The great realist project of explaining the world with the goal of transforming it had to be abandoned. Artists were as lost and confused as anybody else. After you see the massive destruction of a world war, it isn’t easy to believe that a great novel will, indeed, achieve a profound change in the way people live. The feelings of loss, confusion, and impotence brought by the war did not constitute a break with the years immediately before it. Already at the end of the XIXth century, there was a growing sensation that the world was becoming too complicated and dangerous. The World War contributed to the feelings that already existed and magnified them.
So if artists saw no more reason to create meaningful content, what remains? The answer is obvious: form. Modernist art strives to create an original, beautiful, exquisite form and mostly abandons the task of explaining what the increasingly complicated and confusing world is like.
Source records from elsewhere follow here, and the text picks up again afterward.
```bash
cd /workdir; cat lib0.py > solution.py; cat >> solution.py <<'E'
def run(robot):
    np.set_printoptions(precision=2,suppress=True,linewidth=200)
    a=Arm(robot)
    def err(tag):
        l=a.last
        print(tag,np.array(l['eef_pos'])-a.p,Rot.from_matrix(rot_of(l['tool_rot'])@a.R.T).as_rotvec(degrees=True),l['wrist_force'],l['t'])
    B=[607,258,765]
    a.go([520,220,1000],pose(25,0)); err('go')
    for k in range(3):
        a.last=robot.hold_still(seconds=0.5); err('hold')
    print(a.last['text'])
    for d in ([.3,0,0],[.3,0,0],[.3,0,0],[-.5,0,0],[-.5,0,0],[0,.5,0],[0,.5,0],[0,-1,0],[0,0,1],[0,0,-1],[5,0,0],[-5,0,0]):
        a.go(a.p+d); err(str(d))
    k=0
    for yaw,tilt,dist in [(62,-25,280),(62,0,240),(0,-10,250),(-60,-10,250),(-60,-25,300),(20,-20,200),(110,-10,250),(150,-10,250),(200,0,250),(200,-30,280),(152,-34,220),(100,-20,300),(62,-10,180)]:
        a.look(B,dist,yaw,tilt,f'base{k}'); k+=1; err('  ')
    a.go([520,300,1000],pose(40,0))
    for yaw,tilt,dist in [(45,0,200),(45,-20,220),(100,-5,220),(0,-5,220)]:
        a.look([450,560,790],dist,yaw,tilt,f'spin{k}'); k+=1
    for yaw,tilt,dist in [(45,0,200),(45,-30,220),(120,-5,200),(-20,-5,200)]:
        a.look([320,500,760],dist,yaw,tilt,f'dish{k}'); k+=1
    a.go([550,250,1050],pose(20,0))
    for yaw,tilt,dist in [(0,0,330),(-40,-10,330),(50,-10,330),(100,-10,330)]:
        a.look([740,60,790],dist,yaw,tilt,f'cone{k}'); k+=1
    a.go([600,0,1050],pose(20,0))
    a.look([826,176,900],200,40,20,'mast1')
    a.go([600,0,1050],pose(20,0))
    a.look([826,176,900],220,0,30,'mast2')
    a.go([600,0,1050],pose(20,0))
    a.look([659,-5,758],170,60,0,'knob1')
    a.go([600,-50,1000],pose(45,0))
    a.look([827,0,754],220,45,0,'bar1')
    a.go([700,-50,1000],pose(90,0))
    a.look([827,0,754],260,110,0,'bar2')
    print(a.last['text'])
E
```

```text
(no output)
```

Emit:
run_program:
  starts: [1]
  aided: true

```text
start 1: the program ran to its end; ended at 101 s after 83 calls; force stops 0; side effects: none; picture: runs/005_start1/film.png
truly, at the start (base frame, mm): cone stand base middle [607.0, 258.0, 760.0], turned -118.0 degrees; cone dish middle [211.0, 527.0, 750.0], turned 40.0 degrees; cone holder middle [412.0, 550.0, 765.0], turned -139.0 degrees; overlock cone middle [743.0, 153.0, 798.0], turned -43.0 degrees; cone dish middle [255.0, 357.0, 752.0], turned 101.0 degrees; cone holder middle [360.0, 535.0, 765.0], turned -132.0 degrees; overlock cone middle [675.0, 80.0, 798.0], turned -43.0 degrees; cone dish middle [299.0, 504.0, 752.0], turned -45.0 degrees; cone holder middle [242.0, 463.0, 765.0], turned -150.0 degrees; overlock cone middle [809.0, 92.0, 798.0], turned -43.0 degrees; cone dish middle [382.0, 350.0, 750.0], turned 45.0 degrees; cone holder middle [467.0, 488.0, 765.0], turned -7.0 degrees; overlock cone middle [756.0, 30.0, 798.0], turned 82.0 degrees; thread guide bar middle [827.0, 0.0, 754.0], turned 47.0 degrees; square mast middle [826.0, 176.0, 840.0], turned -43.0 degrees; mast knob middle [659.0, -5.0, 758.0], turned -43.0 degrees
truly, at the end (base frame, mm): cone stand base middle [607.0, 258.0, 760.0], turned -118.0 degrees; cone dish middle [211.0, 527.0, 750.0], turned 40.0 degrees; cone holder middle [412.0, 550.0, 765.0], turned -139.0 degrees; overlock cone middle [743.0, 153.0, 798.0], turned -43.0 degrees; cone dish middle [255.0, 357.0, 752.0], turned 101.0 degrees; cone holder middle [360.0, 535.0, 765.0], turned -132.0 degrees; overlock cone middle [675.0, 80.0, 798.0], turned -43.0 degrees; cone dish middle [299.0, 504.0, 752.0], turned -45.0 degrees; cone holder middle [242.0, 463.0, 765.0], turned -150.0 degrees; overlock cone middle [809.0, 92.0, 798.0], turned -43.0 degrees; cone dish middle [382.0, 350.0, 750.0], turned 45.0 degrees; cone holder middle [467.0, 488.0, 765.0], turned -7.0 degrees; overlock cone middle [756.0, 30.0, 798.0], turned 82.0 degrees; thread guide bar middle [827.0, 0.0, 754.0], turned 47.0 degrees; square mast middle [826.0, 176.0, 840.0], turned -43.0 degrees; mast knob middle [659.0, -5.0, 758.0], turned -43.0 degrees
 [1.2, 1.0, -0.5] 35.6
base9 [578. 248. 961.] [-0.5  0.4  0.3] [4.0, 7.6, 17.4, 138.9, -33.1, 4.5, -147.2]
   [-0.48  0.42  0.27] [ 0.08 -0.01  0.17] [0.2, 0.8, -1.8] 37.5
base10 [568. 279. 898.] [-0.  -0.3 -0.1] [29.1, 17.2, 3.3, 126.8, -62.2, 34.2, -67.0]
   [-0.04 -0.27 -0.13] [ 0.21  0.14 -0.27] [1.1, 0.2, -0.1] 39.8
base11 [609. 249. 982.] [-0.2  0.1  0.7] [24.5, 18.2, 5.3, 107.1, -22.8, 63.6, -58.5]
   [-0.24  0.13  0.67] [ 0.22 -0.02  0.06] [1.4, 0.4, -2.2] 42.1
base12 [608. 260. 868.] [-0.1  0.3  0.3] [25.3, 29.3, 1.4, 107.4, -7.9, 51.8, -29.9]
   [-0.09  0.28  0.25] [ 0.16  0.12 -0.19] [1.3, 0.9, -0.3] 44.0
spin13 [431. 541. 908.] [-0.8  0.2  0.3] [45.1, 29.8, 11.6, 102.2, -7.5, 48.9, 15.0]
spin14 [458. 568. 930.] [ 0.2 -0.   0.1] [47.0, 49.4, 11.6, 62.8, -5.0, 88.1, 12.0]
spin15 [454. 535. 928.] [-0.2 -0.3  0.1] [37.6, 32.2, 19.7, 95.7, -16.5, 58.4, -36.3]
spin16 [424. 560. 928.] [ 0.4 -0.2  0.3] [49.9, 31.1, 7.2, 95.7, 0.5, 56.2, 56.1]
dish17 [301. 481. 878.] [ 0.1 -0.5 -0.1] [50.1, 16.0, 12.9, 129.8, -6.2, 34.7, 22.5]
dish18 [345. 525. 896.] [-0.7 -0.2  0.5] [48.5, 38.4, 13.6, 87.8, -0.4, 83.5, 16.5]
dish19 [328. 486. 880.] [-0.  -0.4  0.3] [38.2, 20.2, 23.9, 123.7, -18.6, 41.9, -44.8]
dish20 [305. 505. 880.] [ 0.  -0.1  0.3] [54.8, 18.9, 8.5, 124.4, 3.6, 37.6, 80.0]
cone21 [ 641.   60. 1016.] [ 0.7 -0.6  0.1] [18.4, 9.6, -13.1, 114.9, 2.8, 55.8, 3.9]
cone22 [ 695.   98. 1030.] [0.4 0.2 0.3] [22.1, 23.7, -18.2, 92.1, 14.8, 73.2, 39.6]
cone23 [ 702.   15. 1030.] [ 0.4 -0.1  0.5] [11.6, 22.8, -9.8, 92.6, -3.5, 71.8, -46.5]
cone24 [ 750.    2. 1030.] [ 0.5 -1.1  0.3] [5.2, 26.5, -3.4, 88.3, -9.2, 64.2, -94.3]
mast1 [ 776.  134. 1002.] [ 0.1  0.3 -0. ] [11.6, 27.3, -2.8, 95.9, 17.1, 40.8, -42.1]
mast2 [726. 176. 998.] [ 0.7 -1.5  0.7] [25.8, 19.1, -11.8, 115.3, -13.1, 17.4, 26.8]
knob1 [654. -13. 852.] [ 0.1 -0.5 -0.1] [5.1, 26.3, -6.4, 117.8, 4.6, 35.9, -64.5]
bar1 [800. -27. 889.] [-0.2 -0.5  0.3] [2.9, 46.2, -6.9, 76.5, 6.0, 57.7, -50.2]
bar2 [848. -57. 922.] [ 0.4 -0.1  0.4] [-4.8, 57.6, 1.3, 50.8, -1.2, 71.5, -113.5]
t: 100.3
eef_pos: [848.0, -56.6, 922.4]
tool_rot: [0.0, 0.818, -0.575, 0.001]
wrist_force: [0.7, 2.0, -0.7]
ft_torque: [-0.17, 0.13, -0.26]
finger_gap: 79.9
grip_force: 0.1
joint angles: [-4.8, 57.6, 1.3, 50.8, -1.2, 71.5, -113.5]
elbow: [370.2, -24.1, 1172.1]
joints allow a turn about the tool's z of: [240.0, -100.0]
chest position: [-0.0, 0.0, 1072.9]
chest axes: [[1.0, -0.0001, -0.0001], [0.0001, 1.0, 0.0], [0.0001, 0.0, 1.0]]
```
See, for instance, a poem titled “Rain” by Guillaume Apollinaire:

The poem is visually striking. It defies our expectations as to what a poem should be like. And here lies the most important contribution of the modernist writers. Unlike their predecessors, they don’t strive to provide answers. More often than not, they don’t even pose any questions for us to answer. Instead, they offer us – the readers, the spectators – an opportunity to formulate our own questions and look for answers on our own. A modernist work of art requires that the reader / spectator invest as much effort into creating it. Without our active participation, this work of art will simply not happen. In case this sounds confusing, here is the perfect example:

Kazimir Malevich’s “Black Square” demonstrates perfectly what modernist art is all about. The first time you see the painting, you feel annoyed.
“What?!? What the hell is this?” you ask. “This guy is crazy if he thinks I will agree to consider this art!”
If you are a lazy, stupid person, you will stop right there, walk away, and never try to approach modernist art again. If, however, you are not entirely averse to intellectual exertion, you will eventually get over your annoyance and start asking questions.
“Why does this bother me? What did I expect this painting to be? What is my definition of a work of art and where does the conviction that this isn’t what art should be like come from? What are my expectations and how did they arise? What is the role of an artist? What is my role? Why did nobody paint this way before? And what can the future of art be after this?”
This painting that seems like one huge fraud at first can produce a plethora of insights if you give it a chance. This is the art of people who don’t expect to sit there passively and be entertained and / or brainwashed. This is the art of thinking individuals who strive to formulate their own approach to everything they encounter. Is it any wonder, then, that the totalitarian Soviet regime banned all modernist art and everything that resembled it?